When exploring ramanujan movie, it's essential to consider various aspects and implications. The unproved formulas of Ramanujan - MathOverflow. So Berndt doesn't consider the Brocard-Ramanujan problem to be a "remaining conjecture" of Ramanujan, I guess? Or maybe he was considering only "formulas" because you were limiting yourself to formulas? What did Ramanujan get wrong?

Here is a mistake which was even featured in the Ramanujan movie: in his letters to Hardy, Ramanujan claimed to have found an exact formula for the prime counting function $\pi (n)$, but (in Hardy's words) Ramanujan’s theory of primes was vitiated by his ignorance of the theory of functions of a complex variable. The Extended Riemann Hypothesis and Ramanujan's Sum. Riemann Hypothesis and Ramanujan’s Sum Explanation RH: All non-trivial zeros of the Riemannian zeta-function lie on the critical line. ERH: All zeros of L-functions to complex Dirichlet characters of finite cyclic groups within the critical strip lie on the critical line. This perspective suggests that, related Article: The History and Importance of the Riemann Hypothesis The goal of this article is to provide the ...

ho.history overview - What were Ramanujan's standard tricks/approaches .... Ramanujan had a great skill in algebraic manipulation (much better than current symbolic software). Almost all his independent (of Hardy) work is based on algebraic manipulation. And note that the processes of calculus were also a part of algebraic manipulation for him.

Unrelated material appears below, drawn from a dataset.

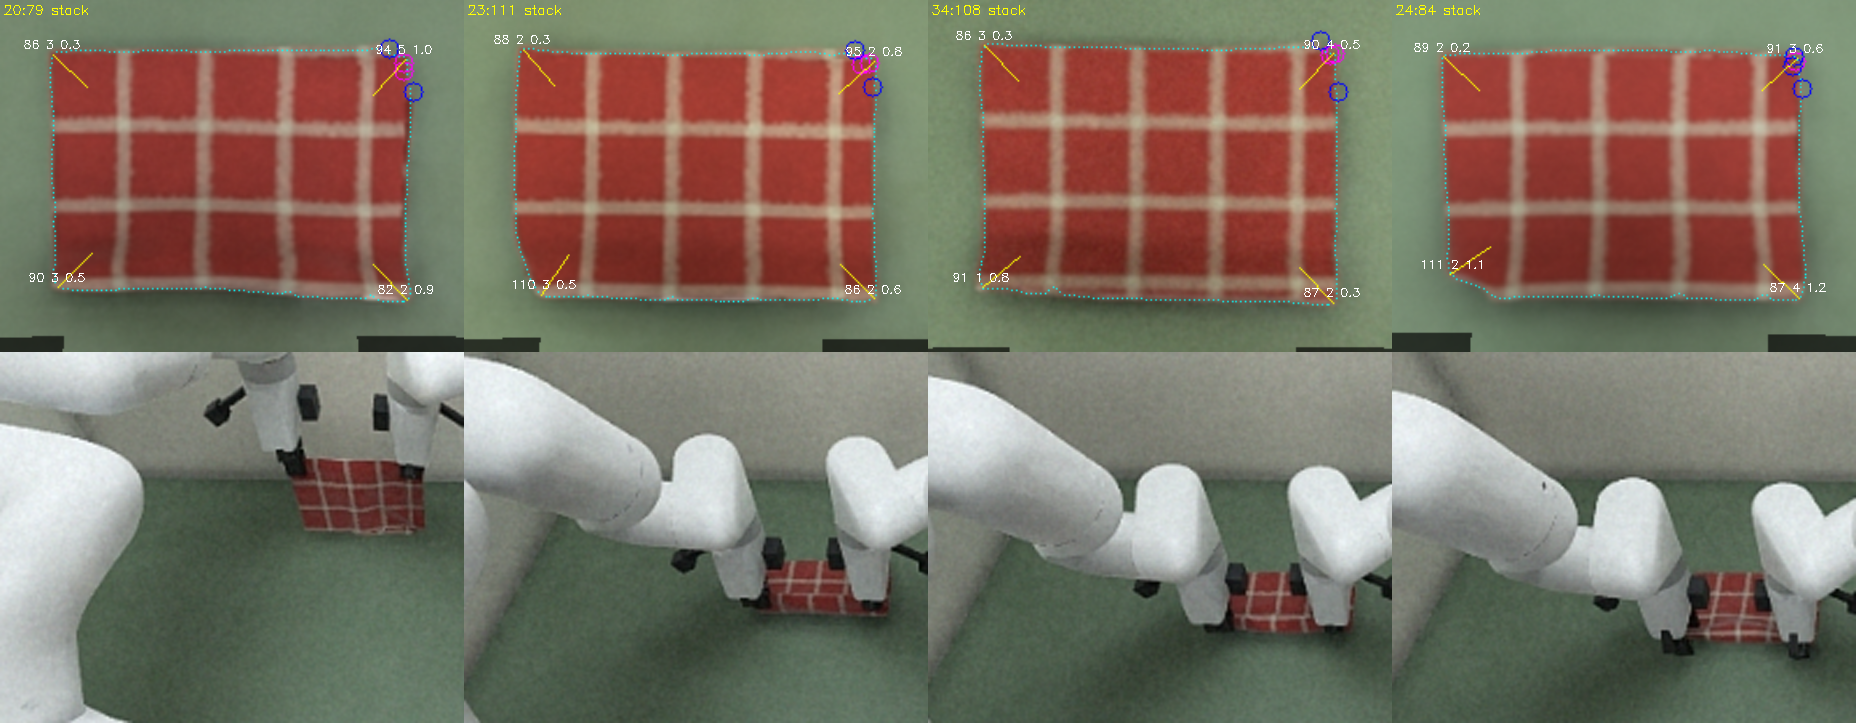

Ramanujan's series for $ (1/\pi)$ and modular equation of degree $29$. Although Ramanujan mentions a process where this expression can be obtained from a modular equation of degree $29$, but due to the complexity of Russell's modular equation of degree $29$ I can't apply the technique. Another key aspect involves, the Chudnovskys' original proof of their $1/\pi$ formula. I am trying to understand the famous paper by the Chudnovsky brothers, "Approximations and complex multiplication according to Ramanujan" (reprinted in Pi: A Source Book), which (among other things) contains their formula for $1/\pi$ that is based on the imaginary quadratic field $\mathbb {Q} (\sqrt {-163})$. Deligne's proof of Ramanujan's conjecture - MathOverflow.

I am trying to understand Deligne's proof of the Ramanujan conjecture and more generally how one associates geometric objects (ultimately, motives) to modular forms. As the first step, which I Building on this, fa.functional analysis - Ramanujan's Master Formula: A proof and .... Ramanujan's Master Formula: A proof and relation to umbral calculus Ask Question Asked 4 years, 10 months ago Modified 1 year, 5 months ago

Explicit constructions of Ramanujan graphs - MathOverflow. Here, the term "inexplicit" means that we can point to particular graphs and show that they are Ramanujan, but there is no known algorithm to construct these graphs (e.g. Building on this, if the graphs are given as quotients of an infinite tree by a particular infinite group).

"Explicit" means that there is moreover an efficient algorithm to construct the graphs. nt.number theory - On Ramanujan's tau function - MathOverflow. Building on this, @Zhi-WeiSun The vanishing of Ramanujan’s function, D.

Lehmer It appears Lehmer’s interest stems from the fact that Tau function is generated from powers of Lacunary Series and it is of interest to investigate whether powers of lacunary series also have many zero coefficients.